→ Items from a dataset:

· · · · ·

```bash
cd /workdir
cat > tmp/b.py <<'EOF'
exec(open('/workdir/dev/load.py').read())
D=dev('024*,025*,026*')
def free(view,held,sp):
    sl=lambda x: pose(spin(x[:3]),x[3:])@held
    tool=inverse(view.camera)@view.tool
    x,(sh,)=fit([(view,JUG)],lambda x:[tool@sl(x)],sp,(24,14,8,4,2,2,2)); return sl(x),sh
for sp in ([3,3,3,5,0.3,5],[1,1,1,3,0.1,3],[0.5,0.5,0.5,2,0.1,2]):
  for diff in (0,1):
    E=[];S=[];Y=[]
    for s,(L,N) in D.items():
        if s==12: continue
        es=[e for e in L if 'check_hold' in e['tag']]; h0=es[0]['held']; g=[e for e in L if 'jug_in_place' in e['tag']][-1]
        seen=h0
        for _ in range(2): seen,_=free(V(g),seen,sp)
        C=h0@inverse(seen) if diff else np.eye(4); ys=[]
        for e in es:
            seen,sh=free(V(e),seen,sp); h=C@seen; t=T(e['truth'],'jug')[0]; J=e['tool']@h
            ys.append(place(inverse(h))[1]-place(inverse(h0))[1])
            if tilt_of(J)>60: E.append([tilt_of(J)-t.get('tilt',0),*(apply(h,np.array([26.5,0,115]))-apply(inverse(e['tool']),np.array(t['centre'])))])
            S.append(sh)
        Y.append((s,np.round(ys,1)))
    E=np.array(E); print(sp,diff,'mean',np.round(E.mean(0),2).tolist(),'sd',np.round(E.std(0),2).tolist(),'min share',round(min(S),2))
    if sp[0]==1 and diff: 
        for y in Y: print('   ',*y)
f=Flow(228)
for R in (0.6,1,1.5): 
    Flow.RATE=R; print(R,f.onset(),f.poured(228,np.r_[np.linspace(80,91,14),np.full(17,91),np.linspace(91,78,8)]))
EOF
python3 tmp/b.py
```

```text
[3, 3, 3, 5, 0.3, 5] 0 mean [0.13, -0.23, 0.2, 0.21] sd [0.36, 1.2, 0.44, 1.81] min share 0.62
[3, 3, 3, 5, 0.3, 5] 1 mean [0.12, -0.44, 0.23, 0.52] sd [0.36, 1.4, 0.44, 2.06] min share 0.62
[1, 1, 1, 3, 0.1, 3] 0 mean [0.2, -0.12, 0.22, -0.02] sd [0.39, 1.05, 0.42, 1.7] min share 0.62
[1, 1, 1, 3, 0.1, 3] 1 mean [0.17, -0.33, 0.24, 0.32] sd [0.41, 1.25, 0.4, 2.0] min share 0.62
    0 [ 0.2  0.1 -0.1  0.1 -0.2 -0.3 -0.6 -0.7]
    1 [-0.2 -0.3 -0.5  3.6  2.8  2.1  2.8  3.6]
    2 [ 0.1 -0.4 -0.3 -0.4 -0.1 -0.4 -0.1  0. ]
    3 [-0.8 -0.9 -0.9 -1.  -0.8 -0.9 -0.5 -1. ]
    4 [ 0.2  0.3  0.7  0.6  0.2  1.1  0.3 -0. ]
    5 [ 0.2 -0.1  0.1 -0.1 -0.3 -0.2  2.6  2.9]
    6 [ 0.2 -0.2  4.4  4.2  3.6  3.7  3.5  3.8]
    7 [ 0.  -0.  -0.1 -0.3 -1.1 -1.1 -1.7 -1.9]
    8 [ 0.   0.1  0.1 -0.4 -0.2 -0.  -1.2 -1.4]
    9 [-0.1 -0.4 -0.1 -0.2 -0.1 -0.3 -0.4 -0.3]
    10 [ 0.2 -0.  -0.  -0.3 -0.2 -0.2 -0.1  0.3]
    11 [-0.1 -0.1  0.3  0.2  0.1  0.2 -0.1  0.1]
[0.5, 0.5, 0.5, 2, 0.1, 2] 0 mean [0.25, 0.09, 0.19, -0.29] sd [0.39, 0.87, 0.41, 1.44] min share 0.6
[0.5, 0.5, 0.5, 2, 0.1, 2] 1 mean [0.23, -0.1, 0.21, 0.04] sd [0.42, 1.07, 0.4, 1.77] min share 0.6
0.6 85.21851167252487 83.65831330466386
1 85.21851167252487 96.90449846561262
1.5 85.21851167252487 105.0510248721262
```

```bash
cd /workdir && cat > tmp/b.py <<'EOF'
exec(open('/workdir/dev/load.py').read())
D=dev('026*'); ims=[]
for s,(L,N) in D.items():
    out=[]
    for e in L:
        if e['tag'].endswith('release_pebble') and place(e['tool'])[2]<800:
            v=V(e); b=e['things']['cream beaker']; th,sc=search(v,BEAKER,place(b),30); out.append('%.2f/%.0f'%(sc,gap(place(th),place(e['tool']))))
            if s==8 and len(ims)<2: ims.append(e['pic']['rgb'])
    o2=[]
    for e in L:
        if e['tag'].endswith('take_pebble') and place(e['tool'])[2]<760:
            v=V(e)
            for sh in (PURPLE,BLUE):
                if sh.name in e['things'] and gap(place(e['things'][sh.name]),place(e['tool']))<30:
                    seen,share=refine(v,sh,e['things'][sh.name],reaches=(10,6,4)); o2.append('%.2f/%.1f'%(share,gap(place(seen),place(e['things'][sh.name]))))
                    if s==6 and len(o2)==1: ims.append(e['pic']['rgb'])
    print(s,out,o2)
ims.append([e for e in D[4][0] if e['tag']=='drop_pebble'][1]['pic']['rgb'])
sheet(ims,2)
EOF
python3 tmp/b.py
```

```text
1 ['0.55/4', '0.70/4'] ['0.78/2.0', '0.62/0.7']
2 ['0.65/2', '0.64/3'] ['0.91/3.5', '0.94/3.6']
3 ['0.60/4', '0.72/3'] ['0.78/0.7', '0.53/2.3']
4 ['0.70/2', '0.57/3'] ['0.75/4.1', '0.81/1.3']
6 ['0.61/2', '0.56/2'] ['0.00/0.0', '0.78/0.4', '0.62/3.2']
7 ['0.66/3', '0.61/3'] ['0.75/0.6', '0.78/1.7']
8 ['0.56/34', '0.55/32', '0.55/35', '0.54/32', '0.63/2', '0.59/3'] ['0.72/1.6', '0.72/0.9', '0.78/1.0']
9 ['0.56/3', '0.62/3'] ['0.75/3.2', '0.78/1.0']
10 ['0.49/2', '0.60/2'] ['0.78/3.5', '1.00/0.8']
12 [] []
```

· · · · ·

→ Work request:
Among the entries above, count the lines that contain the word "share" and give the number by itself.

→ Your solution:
8